San Miguel's Ang reinvents venerable RP brewer

Posted at 09/17/2009 12:32 PM | Updated as of 09/17/2009 1:06 PM

MANILA - It took Ramon Ang just 7 years to mould San Miguel Corp., the venerable brewer that is the Philippines' most famous brand, into his own dynamic image.

A licensed jet pilot with a passion for fast horses and expensive cars, the energetic 54-year-old president and chief executive has shaken up the country's corporate world with a stunning, multi-billion-dollar acquisition binge.

With the country's top oil refiner, two huge power plants, a telecommunications firm, a grains port, and a toll road project in the bag, San Miguel has gone well beyond its core businesses of brewing, food processing and packaging.

"The growth of all these (new) businesses is very strong and gives an... at least 20% return on equity," Ang told Agence France-Presse in an interview this week.

He said San Miguel intended to keep the Southeast Asian beer business, in which its iconic Pale Pilsen enjoys a 95%-plus lock on the domestic market, as well as food processing and packaging.

He described them as "very stable", if slower-growing profit-makers.

But going forward, Ang said the 119-year-old company was set for more market-moving moves.

He said he wanted to invest in more road projects, airports and water utilities at home, while making large oil, coal, natural gas and mining acquisitions abroad.

But some analysts question Ang's spending.

Jose Vistan of AB Capital Securities told Agence France-Presse he was concerned the firm "may be buying into sectors that are not yet their forte. Only time will tell if they made the right decision.

"They have already decided that food is a mature industry and they should venture into other fields. But it is a bold move," he said.

However, Ang dismisses such skepticism, saying: "These are businesses that are very hard to replicate."

He cited investments in Petron Corp., which has a nationwide chain of 1,300 service stations, as well as the Sual and Limay power plants, which have a combined capacity of 1,620-megawatts.

"Sometimes it takes years for any company to be able to acquire that much capacity."

Ang also defended a tie-up with Qatar Telecom for a sortie into a telecoms business dominated by Philippine Long Distance Telephone Co., saying it was not as risky as conventional thinking suggested.

"(Critics) now realize that technology keeps on changing and a new player can immediately make its mark," he said.

Ang, of Chinese-Filipino entrepreneurial stock, earned a mechanical engineering degree at a Manila university and ran his own businesses before going to work for companies belonging to San Miguel chairman Eduardo Cojuangco in the 1990s.

A sharp dresser, Ang enjoyed a meteoric rise to the top and appears to have a love of bucking tradition.

He sometimes announces corporate moves in SMS messages to Filipino journalists, a tack that usually triggers a Philippine Stock Exchange letter demanding clarification.

Cojuangco, who Forbes magazine said has a net worth of $660 million, took control of the San Miguel board in 1998 following a falling-out between the Spanish-Filipino families that had controlled the company for generations.

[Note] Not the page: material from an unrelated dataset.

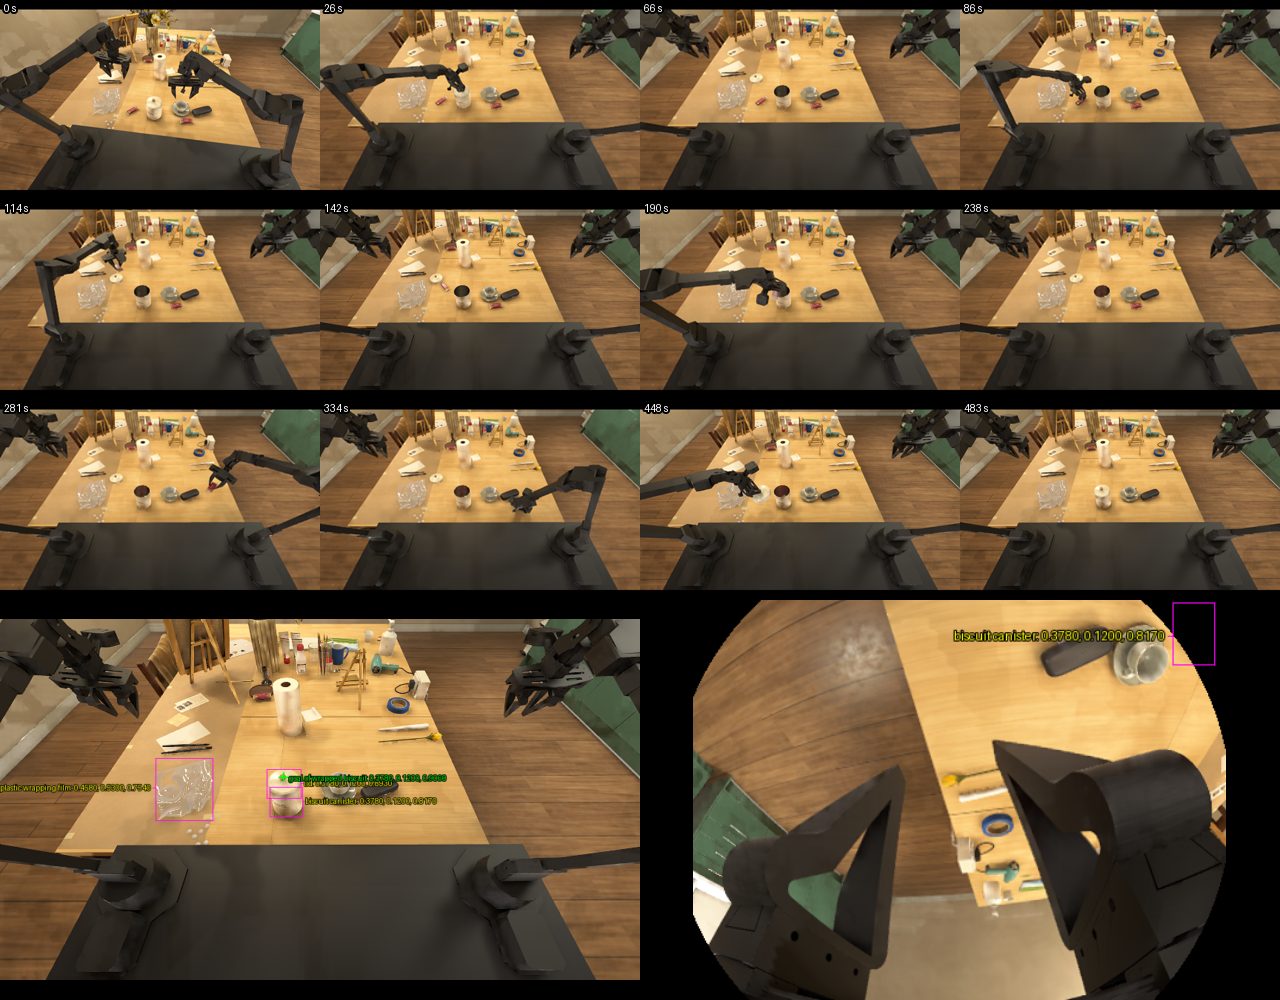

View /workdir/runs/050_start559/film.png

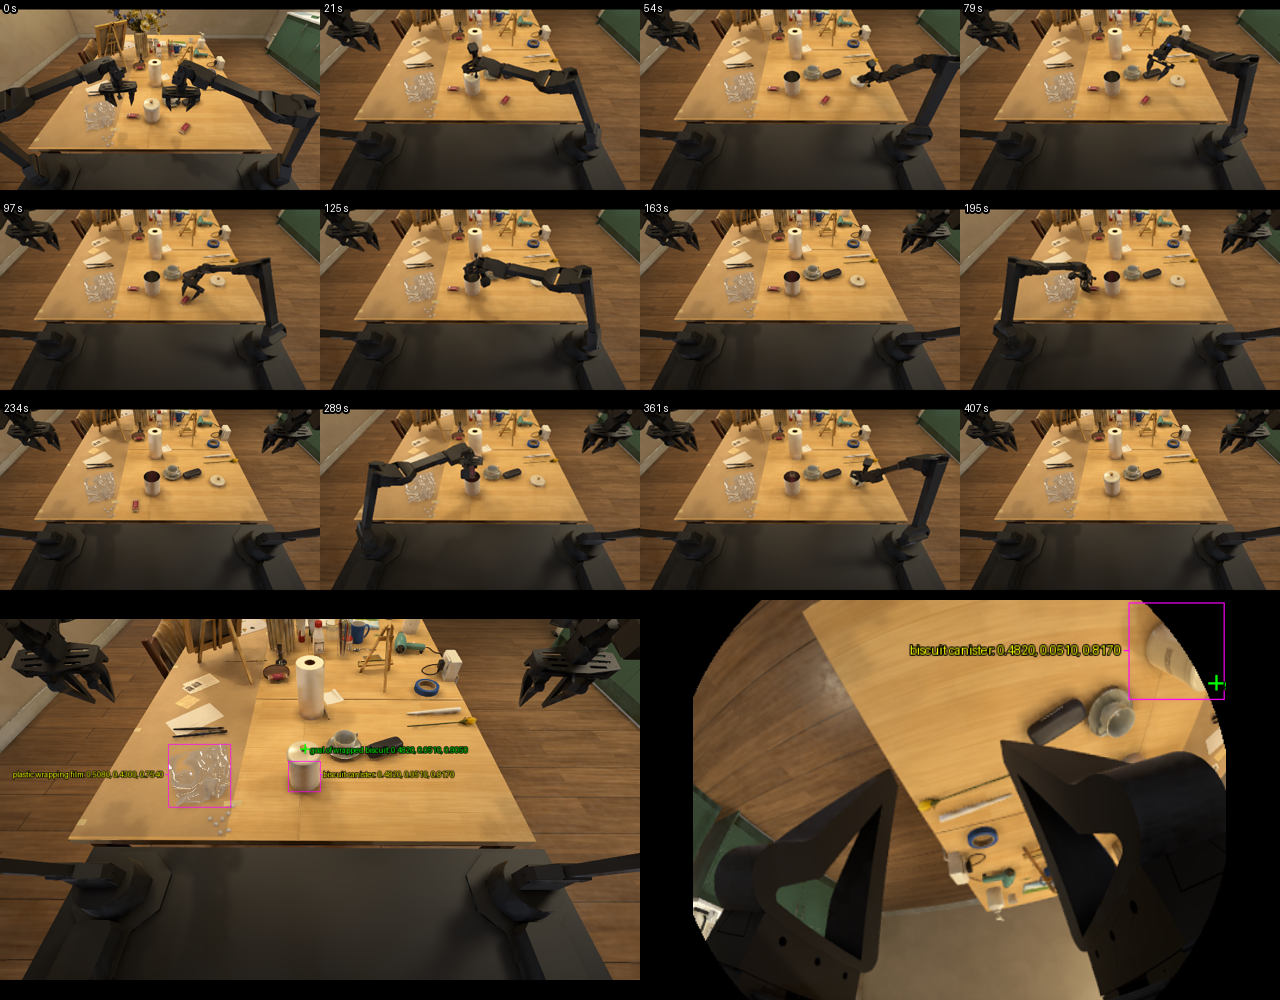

By 2002 Ang had become vice chairman, president and CEO of the parent firm as Cojuangco, now aged 74, yielded the day-to-day running of the company to his protege.

Ang likened San Miguel's diversification to the massive rebuilding effort of countries that suffered major infrastructure damage from World War II.

"What we are doing is basic. It's like replicating what they did. Once they are built they will not ever go to waste."